Postgraduate research project

High fidelity quantum control for sensing and computing

Competition funded View fees and funding
Type of degree
Doctor of Philosophy
Entry requirements
2:1 honours degree
View full entry requirements
Faculty graduate school
Faculty of Engineering and Physical Sciences
Closing date

About the project

The University of Southampton is expanding its PhD research in the area of Quantum Technology Engineering. In addition to the research project outlined below you will receive substantial training in scientific, technical, and commercial skills.

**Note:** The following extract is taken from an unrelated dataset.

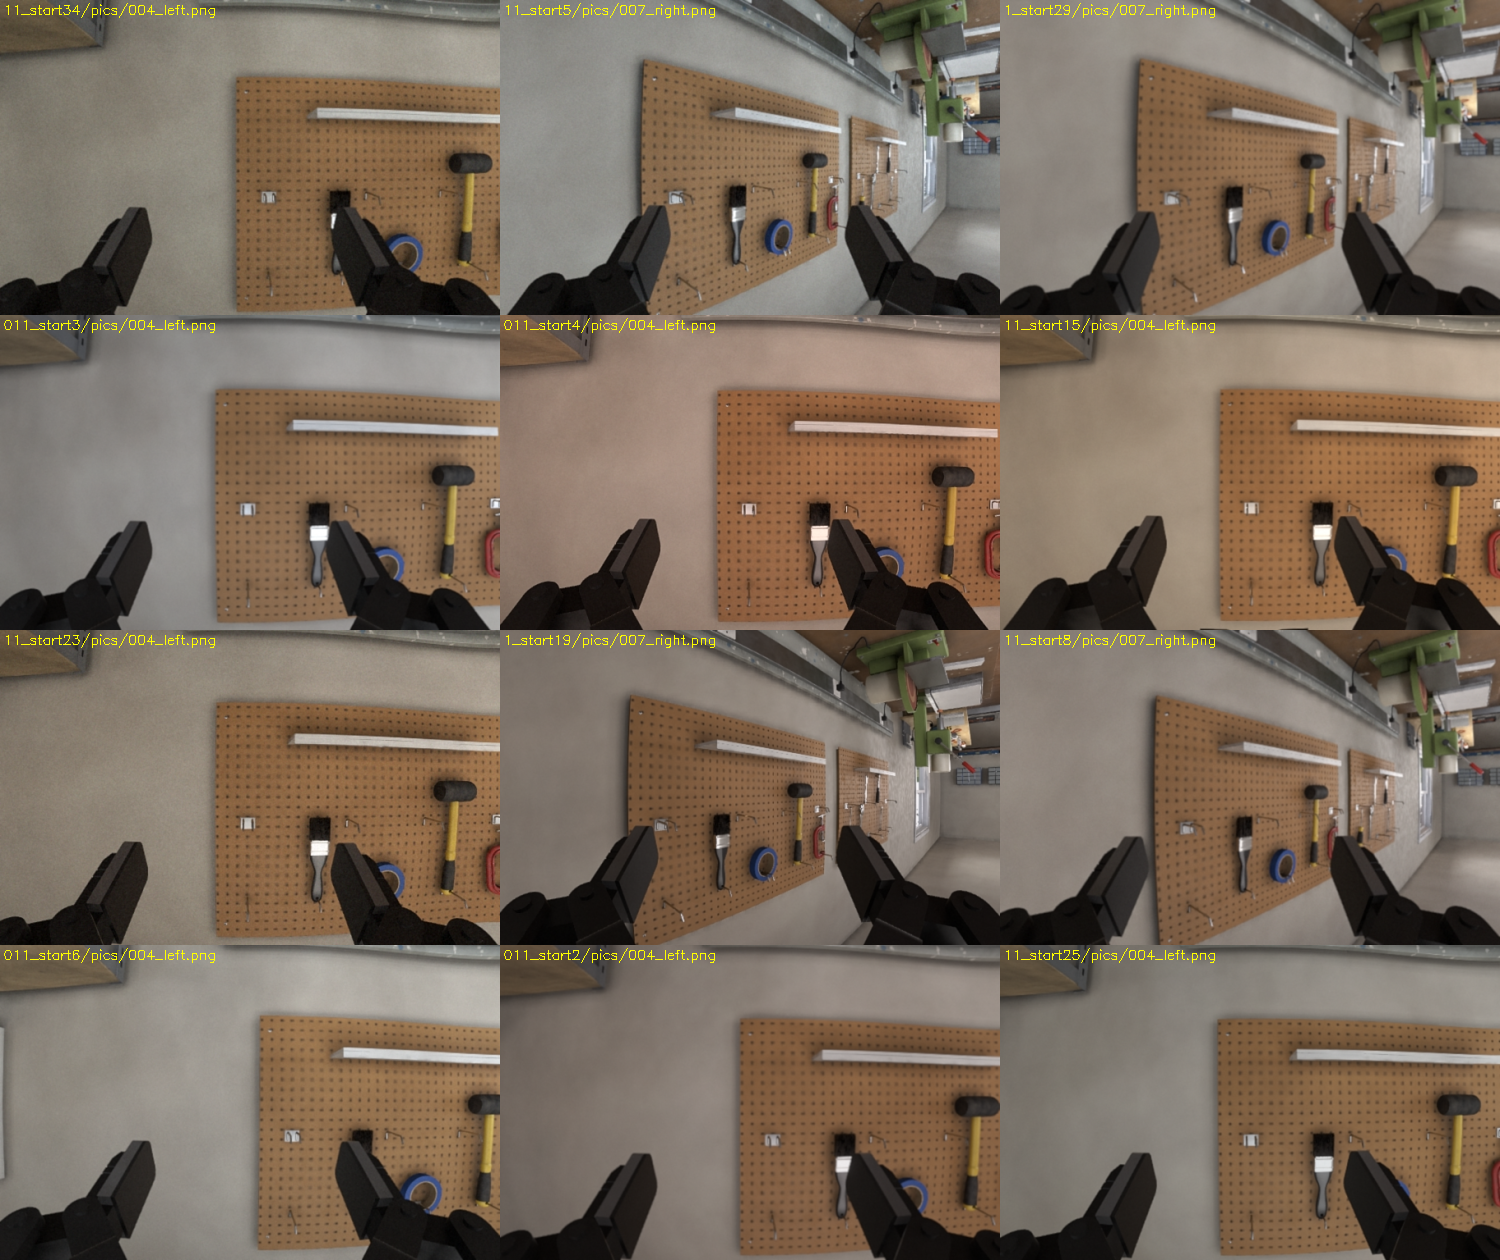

Quantum technologies for computing, timekeeping and sensing require atomic wavefunctions to be split and recombined with precision and fidelity. Often, these operations are performed using pulses of laser light, and are affected when atoms move to different beam intensities or incur Doppler shifts. Intriguingly, in the analogous field of magnetic resonance, pulses have been designed that tolerate such variations by shaping the phase and amplitude within each pulse. We have already used these NMR optimal control techniques to design individual ‘mirror’ and ‘beamsplitter’ pulses for atom interferometry.

In this project, you’ll build upon our previous work to investigate pulses whose ‘apparent origin’ are unaffected by movement and intensity variations, so that the calibration scale factor of quantum sensors is better defined. You’ll optimize not just individual pulses but whole interferometer sequences, allowing early errors to be compensated at a later stage; and you’ll introduce ‘dynamical decoupling’ to make the sequences more immune to noise. You’ll look into the origins of intriguing features that emerge during computational optimization. Finally, you’ll be able to demonstrate each of these aspects experimentally. Throughout, you’ll develop skills and expertise in quantum technologies, atomic and laser physics, supercomputing, digital modelling, photonics, control and instrumentation.

This project offers scope for one or two students addressing a combination of computational optimization and simulation, theoretical analysis, and experimental validation and characterization.